Reliance’s Free Gift to Hollywood Stars
Amit Khanna is at it again, mouthing mindboggling numbers in dollars and peddling steamy dreams to grab headlines. One hopes it works this time. It has not worked in the past and Gujarati moneybags have burnt their hands badly in Khanna’s super-hyped dream ventures like Plus Channel.
The dream news is that Reliance Big Entertainment (RBE) signs George Clooney, Chris Columbus, Tom Hanks, Jim Carrey, Brad Pitt, Nicholas Cage, and a host of other Hollywood names. What actually is happening is quite different. Major Hollywood studios give a lot of money as an advance or grant to Hollywood stars to develop scripts and film projects of their choice with a condition that they will have the right to have the first-look at it. It is the usual practice in Hollywood and a way to keep the important stars engaged with the studio.
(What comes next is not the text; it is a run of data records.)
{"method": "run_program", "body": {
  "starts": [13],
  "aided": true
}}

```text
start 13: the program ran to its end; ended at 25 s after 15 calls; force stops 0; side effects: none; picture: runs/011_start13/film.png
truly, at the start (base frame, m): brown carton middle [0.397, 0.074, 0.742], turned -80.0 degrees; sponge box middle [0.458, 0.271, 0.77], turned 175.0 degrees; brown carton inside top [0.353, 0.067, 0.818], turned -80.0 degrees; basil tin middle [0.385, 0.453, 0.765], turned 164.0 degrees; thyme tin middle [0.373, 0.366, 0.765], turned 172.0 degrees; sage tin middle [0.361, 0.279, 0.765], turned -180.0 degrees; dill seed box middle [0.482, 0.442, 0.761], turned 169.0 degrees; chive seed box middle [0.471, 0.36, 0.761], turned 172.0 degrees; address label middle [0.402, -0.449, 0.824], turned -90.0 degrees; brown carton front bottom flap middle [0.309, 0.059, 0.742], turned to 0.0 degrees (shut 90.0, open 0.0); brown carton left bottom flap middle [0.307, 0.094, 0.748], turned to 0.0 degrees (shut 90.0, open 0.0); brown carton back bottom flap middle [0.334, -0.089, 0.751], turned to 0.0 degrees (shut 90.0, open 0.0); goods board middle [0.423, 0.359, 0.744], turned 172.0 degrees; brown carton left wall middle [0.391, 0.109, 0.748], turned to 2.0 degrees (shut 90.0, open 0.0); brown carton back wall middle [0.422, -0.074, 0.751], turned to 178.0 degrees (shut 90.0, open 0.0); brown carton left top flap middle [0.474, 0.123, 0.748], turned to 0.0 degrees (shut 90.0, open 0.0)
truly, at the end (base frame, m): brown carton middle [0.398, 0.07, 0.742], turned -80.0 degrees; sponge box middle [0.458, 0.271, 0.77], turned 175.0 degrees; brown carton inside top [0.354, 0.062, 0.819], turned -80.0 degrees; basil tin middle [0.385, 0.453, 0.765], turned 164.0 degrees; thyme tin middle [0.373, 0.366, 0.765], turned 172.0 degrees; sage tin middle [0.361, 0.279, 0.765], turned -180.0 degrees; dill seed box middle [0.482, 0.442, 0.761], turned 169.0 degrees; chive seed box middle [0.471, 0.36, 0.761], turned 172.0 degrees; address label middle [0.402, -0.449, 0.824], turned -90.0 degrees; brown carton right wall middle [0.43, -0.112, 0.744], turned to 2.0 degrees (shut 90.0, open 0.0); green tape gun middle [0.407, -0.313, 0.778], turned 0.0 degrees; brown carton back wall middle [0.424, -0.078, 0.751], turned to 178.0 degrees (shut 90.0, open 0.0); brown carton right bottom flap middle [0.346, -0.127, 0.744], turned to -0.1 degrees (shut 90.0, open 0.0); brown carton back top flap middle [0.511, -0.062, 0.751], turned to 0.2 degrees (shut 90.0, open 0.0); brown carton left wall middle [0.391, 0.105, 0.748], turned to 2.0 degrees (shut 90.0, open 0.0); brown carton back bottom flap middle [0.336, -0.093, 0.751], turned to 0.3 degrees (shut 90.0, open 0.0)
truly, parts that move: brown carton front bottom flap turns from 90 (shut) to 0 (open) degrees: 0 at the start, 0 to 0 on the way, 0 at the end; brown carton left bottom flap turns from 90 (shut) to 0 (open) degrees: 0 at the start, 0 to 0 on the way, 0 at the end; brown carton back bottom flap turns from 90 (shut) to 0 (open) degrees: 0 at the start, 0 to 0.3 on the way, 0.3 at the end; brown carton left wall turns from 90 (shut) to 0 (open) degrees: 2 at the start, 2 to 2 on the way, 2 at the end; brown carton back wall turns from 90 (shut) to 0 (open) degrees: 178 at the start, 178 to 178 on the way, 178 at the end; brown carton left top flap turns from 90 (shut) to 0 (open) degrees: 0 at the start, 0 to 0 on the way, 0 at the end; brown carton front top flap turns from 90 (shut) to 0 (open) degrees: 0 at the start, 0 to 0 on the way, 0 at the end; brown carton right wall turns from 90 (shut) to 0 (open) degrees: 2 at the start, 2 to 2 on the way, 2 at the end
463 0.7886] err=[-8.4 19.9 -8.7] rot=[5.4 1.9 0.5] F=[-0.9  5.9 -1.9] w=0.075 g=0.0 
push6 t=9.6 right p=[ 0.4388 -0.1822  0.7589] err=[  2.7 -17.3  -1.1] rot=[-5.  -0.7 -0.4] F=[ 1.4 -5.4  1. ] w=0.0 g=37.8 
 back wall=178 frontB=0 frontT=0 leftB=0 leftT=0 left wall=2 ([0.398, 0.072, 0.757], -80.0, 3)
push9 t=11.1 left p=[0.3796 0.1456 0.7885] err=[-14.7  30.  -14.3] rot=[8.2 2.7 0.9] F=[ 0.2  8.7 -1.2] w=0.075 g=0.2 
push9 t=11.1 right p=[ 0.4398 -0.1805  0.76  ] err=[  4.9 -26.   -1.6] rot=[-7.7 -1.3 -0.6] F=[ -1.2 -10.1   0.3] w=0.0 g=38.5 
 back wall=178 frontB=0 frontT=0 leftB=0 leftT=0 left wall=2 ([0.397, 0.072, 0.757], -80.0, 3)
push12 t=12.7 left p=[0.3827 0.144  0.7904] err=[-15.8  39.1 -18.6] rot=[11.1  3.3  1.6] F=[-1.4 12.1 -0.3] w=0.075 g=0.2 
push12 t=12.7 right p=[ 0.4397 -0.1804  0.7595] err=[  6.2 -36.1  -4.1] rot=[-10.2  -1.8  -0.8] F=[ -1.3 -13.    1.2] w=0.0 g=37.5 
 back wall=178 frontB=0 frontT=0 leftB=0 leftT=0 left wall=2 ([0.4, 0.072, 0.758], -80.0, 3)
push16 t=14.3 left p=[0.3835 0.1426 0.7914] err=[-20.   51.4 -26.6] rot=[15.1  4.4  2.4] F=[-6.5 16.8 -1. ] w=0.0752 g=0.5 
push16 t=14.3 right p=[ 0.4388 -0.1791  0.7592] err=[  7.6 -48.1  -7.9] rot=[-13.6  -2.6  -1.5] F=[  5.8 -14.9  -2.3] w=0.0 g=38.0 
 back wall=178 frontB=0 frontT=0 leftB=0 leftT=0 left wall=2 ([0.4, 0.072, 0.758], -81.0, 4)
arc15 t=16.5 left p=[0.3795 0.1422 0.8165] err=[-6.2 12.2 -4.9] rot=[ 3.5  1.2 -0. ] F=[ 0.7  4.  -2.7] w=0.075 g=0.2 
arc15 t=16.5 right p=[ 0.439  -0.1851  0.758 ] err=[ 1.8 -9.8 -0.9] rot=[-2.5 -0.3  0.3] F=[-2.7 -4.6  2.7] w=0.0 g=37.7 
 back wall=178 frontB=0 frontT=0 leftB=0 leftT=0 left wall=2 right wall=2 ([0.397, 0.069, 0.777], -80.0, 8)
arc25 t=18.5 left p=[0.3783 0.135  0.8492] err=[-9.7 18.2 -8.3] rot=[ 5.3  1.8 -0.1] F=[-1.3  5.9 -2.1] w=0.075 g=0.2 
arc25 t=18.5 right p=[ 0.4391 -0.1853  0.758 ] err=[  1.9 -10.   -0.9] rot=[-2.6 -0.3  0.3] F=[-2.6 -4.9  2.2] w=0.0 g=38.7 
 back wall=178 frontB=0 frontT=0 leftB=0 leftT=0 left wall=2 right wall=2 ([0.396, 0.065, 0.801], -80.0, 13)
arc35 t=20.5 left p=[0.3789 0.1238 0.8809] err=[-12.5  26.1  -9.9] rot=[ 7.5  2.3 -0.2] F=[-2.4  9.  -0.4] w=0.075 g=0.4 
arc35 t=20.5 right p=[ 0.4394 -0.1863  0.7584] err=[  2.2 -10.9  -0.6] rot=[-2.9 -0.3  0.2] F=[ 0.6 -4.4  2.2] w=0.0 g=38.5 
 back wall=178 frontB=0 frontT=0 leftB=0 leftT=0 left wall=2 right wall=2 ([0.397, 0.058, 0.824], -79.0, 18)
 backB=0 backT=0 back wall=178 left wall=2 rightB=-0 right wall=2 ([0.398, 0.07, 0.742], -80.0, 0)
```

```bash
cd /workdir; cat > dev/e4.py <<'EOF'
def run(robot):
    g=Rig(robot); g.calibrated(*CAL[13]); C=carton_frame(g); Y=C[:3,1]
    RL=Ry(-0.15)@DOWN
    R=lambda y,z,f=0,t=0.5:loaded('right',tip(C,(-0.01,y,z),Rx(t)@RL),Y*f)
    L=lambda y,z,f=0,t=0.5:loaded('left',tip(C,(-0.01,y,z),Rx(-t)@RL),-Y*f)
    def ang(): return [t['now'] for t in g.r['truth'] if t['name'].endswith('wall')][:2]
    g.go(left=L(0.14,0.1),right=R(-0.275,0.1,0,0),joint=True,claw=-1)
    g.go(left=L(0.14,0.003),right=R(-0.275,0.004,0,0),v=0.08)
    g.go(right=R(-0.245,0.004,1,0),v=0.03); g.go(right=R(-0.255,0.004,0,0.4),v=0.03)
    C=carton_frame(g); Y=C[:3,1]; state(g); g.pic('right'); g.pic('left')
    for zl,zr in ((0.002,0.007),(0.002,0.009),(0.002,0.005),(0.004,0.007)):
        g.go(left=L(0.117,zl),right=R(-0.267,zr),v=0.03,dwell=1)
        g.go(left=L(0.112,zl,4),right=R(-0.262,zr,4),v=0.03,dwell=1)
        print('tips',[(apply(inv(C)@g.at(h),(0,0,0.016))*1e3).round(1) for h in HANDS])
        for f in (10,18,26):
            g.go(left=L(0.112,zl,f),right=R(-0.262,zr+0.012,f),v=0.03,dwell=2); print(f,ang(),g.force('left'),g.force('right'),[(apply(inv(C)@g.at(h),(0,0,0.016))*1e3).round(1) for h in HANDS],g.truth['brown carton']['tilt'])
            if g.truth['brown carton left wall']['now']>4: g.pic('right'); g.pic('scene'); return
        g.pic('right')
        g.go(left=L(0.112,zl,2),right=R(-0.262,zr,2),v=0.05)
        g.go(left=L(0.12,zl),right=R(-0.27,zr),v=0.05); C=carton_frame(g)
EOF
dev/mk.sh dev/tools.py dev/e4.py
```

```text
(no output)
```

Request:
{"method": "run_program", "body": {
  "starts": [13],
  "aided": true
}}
What RBE, a part of the cash rich Reliance Dhirubhai Ambani Group (RDAG), is doing is buying a small share in such deals from LA based Creative Artists Agency (CAA) that reprsents these stars. RBE will have no control over the process, whatsoever. They are in a way paying a fees, amount not yet disclosed, to use these big international names on their marquee. They claim and hope that in case these films are developed and presented to the studios and get made finally, RBE may have the rights to distribute them in India, PROVIDED, it foots fifty percent of their production bill.
Is it an intelligent move? Hardly. The nature of the deal is a clear giveaway. It looks more like a move to fool ignorant Reliance investors. As far as the Hollywood stars and studios are concerned, it is easy money coming their way without serious commitments, commercial or otherwise. They are always on the look-out for free coin to develop film projects that may be considered commercially risky but are useful in garnering critical acclaim and Oscar nominations.
The Hollywood producers scour and scavenge for co-production partners and opportunities wherever they can. Your name may appear as a co-producer for merely sponsoring the location and shooting costs of a film. A recent Al Pacino film that was premiered through a DVD release had about 50 co-producers. The films of the stars RBE is associating with through this much hyped deal have done very little theatrical business in India in the past ten years. Paying 50% of the production cost of these probable Oscar nominees and commercial duds merely to secure India distribution rights is obviously a financial stupidity. It is films like Iron Man , Spider Man, and Chronicles of Nernia that rule the theatrical box office here and they are not star-dependent.
Am I being cynical? I don’t think so. It is a realistic assessment based on observed evidence.
Reliance to invest $1 billion (Rs. 4000 crores) in Hollywood.
It is another big news that takes your breath away. It sounds as if an Indian company is going to take over Hollywood the way Indians have been acquiring steel and auto companies. It looks big from our perspective, but is small news for Hollywood. Hollywood is going to stay where it is. Why are these pronouncements made with so much of fanfare? Who is the target audience here? They are certainly not those who know the reality.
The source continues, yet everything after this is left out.